しかし、それでも三島由紀夫の原作と比べてしまうと、仕方がないけれどやはり及ばない。この点は最初から多めに見ているつもりだが、あえてここで記してみる。まず、映像は美しいが、どうも官能性が足りない。雪見をしながらのキスシーンは僕が小説『春の雪』の中で一番美しいと思っている部分だが、三島の息づかいすら感じさせる繊細かつ美しい文章表現を考えると、やはり物足りなさが残る。

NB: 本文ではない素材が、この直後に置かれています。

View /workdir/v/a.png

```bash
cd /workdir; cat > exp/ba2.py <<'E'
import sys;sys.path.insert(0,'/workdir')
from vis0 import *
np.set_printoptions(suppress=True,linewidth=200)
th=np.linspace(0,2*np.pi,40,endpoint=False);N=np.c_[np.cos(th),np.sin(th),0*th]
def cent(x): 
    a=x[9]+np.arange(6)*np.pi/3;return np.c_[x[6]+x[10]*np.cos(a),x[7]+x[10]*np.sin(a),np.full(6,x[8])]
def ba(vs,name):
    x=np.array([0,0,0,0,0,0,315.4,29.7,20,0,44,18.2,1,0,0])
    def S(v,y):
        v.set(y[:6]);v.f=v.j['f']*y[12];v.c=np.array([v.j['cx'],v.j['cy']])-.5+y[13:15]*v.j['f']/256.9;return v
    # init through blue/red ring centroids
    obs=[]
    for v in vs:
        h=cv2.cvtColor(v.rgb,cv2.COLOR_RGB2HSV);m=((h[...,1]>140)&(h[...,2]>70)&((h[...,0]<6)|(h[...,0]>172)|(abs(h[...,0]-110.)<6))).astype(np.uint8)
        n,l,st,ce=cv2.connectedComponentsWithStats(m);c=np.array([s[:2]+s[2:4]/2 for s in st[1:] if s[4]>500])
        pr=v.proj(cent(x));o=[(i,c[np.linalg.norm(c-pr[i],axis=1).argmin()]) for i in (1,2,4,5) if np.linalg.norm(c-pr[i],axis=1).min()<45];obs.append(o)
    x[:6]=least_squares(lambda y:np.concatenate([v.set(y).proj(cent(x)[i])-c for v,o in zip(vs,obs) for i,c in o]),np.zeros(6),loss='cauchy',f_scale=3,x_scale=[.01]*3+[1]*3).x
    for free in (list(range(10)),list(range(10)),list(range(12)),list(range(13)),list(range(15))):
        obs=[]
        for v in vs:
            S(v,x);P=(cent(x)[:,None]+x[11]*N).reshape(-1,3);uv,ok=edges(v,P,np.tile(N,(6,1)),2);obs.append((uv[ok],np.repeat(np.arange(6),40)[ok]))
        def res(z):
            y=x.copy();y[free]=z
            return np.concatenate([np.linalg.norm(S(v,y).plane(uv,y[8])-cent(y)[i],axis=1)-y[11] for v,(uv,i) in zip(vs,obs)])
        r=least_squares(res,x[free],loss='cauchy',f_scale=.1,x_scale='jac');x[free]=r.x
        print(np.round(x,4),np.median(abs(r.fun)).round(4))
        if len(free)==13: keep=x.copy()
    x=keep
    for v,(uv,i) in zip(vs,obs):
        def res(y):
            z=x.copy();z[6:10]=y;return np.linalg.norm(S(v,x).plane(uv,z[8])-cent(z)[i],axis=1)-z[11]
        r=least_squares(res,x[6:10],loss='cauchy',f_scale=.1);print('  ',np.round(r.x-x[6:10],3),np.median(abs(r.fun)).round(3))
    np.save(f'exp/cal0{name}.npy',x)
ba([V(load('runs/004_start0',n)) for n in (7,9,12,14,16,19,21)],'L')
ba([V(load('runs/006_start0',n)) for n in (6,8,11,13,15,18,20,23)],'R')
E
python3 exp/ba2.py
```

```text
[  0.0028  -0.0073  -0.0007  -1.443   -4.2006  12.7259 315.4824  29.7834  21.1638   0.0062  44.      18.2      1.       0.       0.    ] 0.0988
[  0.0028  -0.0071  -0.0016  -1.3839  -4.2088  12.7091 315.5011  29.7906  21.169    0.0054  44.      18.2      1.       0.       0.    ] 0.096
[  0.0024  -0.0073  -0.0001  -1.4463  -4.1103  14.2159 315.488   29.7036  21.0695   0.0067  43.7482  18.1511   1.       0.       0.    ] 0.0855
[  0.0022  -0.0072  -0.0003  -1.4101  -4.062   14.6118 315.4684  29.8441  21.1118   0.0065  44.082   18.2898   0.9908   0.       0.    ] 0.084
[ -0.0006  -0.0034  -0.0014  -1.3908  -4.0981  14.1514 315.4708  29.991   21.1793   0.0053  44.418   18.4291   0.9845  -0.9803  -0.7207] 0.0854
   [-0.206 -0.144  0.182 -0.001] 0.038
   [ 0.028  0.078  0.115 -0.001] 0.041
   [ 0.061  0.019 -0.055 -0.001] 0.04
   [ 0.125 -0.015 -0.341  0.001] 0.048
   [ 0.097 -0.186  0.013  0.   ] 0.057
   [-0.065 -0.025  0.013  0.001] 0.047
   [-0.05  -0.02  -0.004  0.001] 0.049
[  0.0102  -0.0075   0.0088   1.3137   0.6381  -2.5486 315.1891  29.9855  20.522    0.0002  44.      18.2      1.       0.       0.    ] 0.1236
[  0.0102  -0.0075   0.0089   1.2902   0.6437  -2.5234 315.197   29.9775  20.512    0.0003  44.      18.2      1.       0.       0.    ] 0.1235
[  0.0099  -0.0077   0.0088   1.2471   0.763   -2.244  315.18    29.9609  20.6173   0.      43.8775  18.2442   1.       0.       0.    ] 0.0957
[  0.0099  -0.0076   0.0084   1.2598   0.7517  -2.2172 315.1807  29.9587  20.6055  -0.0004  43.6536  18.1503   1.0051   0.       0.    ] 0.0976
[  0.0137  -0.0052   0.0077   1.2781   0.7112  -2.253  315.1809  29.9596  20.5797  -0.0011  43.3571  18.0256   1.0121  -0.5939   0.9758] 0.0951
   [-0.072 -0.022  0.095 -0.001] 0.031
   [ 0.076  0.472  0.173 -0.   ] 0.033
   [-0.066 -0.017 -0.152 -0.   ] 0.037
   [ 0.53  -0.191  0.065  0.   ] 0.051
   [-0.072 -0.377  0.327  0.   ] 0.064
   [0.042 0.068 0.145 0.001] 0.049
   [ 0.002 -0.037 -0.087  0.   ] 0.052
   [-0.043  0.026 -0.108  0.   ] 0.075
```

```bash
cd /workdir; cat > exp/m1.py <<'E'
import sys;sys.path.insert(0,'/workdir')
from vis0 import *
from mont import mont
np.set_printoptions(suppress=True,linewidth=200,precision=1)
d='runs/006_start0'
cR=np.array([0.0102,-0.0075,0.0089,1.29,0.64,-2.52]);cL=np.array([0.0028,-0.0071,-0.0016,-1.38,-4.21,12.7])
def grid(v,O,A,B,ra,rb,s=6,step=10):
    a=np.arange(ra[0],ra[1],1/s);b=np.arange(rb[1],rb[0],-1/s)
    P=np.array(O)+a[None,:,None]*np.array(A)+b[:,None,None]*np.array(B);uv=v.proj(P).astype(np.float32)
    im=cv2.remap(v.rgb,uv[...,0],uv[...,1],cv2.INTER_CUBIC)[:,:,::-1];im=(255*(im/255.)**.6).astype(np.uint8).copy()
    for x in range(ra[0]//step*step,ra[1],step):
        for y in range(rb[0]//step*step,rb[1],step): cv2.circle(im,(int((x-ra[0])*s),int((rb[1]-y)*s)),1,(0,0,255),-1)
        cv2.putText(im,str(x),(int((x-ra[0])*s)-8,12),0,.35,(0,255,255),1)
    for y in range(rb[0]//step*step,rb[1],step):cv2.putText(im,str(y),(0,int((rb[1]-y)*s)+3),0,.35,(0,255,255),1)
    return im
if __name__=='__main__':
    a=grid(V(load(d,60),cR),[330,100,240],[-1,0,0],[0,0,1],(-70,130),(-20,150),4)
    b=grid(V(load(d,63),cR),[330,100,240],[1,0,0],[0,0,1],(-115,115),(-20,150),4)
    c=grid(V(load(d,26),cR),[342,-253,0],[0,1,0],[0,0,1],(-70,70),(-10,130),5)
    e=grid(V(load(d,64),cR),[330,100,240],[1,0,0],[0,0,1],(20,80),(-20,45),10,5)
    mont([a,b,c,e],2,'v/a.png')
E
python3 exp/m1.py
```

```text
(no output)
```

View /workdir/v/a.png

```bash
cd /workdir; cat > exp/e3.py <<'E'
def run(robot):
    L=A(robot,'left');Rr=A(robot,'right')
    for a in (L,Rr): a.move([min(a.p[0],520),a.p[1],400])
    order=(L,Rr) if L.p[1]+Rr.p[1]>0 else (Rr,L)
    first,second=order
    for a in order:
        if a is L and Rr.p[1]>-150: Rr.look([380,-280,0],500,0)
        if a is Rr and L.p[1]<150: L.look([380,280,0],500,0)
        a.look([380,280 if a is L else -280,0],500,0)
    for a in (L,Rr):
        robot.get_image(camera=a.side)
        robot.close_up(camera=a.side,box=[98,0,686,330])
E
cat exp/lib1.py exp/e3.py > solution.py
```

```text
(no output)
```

あとは、恋愛部分に絞ったのは良いのだが、最後に首を捻らざるを得ないこじつけをしたのはいただけない。輪廻転生をきちんと残すのは良いが、それを転生による永遠の愛につなげては、『豊饒の海』全体を考えるとさすがにまずい。「また会うぜ、滝の下で…」という清顕の言葉でそのまま幕を引けばよかったのに…。誰に会うか、という点は観客の空想に委ねればよかったのではないか。
…と不平もあるが、三島の傑作を今、映像化してくれ、さらに美しい映画が完成したことを僕はすごく評価しています。たぶんないだろうが、『豊饒の海』4部作をすべて映画化してくれたら面白いな、とも感じた。